Dear FutureMe,
Well, did you do it? Did you actually retire today, your 66th birthday? Or are you still slaving away for The Man, putting in the shifts at work? The original plan was to retire on my 66th birthday, but at the back of my mind was maybe put it off a bit, till Dorothy hits the big 66 and gets her state pension, so we can both retire together. I'm thinking about going on a cruise holiday to mark our joint retirement, at least three weeks in the sun.....I'll start planning it soon. My thoughts at the moment is to fly to Florida, have a week with Adrian and Karen in Mount Dora, pick up a cruise ship in Miami for two weeks and possibly sail home in that, or back to Miami and fly home from there....by the time I read this, the Retirement Holiday should be locked in.
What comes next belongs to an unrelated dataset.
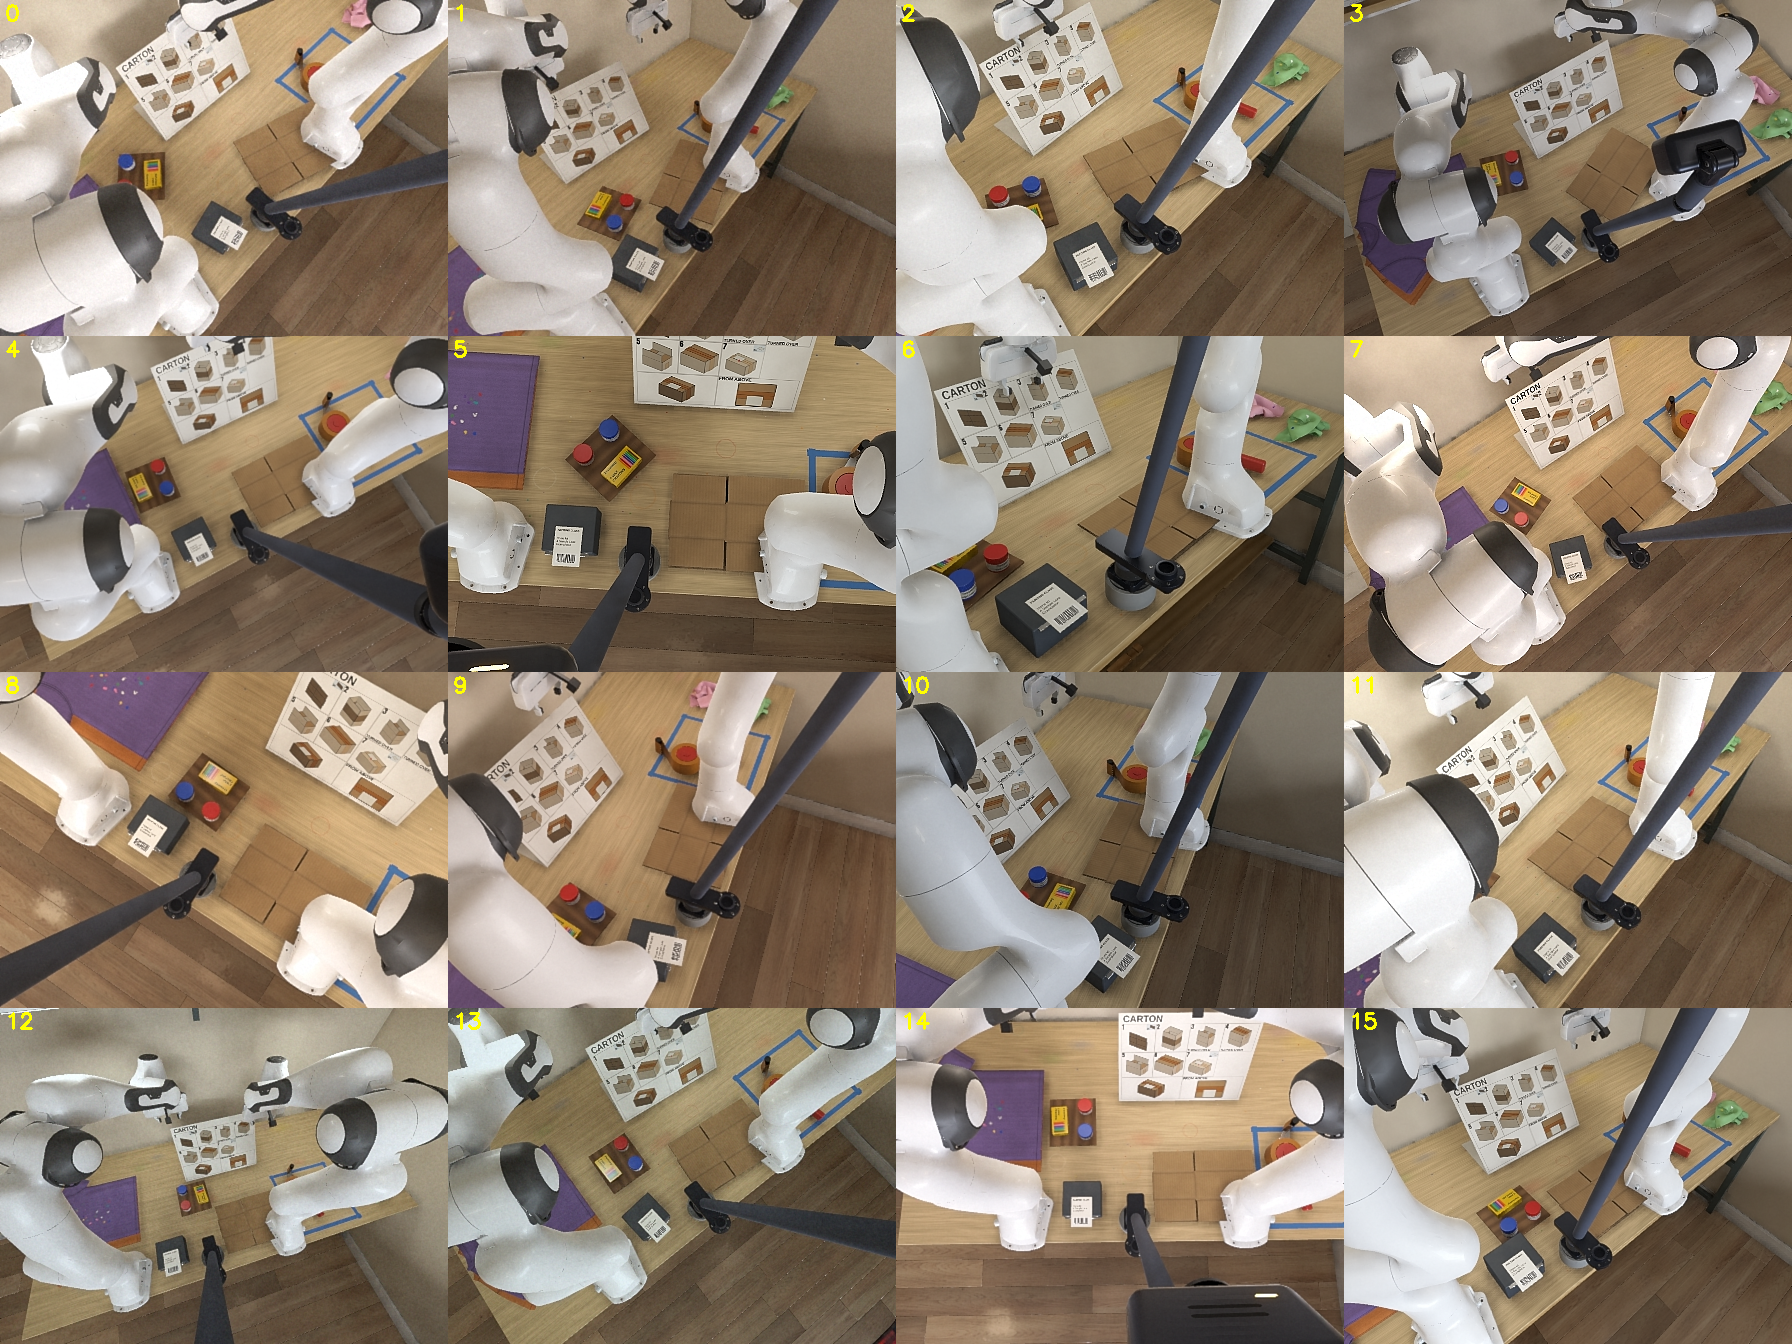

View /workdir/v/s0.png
It's a bright sunny cold morning, Friday 7th Feb, I'm sitting in the living room with Scamp snoozing away on my lap, while Dorothy is in bed, having just come in off a night shift at the Residential home just over the road. I've just come off the phone from the Mortgage Bureau, I needed to re-mortgage the house in Queen Street, get a buy-to-let deal sorted out, as the current deal is running out. I owe £50,000 on that house, and its worth about 70-75 grand, and it brings in a rental income of about 440 a month. It'll be three years in August since Chris died and I bought that house, I'd give anything for him to be still living there.....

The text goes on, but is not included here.